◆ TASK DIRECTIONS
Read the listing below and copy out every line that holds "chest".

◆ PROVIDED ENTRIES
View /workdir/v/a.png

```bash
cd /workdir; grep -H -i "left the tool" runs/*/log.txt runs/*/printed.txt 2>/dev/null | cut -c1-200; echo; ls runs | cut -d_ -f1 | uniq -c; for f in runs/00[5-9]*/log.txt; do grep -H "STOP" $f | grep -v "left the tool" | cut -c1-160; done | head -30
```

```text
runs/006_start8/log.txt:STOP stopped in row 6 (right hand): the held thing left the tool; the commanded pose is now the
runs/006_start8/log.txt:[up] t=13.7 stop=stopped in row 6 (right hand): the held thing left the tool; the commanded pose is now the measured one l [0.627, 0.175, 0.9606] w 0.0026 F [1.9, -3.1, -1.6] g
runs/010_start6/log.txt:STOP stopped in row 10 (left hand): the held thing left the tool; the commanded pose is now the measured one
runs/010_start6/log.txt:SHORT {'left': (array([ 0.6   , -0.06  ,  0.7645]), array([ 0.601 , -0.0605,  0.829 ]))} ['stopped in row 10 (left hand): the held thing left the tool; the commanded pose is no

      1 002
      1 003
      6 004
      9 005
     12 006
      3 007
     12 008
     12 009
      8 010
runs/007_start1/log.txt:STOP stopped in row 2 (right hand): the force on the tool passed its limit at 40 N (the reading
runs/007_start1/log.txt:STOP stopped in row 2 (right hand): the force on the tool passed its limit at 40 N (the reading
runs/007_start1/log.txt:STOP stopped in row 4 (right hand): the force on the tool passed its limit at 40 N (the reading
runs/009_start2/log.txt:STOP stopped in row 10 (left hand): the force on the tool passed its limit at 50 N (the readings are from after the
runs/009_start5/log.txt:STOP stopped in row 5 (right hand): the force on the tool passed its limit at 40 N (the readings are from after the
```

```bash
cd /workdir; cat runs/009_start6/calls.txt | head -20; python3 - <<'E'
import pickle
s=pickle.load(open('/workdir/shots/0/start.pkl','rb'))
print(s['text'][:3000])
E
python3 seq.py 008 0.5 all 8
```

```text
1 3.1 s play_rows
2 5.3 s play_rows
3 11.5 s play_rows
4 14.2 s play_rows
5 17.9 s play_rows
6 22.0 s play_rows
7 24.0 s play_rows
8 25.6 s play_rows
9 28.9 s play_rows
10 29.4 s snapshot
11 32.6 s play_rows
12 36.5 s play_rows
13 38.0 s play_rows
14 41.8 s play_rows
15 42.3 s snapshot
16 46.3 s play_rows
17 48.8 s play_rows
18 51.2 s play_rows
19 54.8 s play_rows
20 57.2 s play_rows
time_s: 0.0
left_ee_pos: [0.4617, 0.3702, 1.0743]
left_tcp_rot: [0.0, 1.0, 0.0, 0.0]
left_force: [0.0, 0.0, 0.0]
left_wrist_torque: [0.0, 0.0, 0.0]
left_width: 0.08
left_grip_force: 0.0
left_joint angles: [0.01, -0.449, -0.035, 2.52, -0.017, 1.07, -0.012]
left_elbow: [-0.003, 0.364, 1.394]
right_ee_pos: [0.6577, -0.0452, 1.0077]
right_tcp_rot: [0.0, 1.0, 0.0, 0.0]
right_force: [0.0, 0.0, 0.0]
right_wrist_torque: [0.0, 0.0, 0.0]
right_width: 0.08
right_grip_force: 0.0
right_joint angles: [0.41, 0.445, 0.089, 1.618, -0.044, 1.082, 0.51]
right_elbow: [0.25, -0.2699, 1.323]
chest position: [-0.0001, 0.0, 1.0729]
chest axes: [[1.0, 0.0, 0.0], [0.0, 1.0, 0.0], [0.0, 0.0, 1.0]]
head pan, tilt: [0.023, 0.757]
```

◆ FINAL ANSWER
chest position: [-0.0001, 0.0, 1.0729]
chest axes: [[1.0, 0.0, 0.0], [0.0, 1.0, 0.0], [0.0, 0.0, 1.0]]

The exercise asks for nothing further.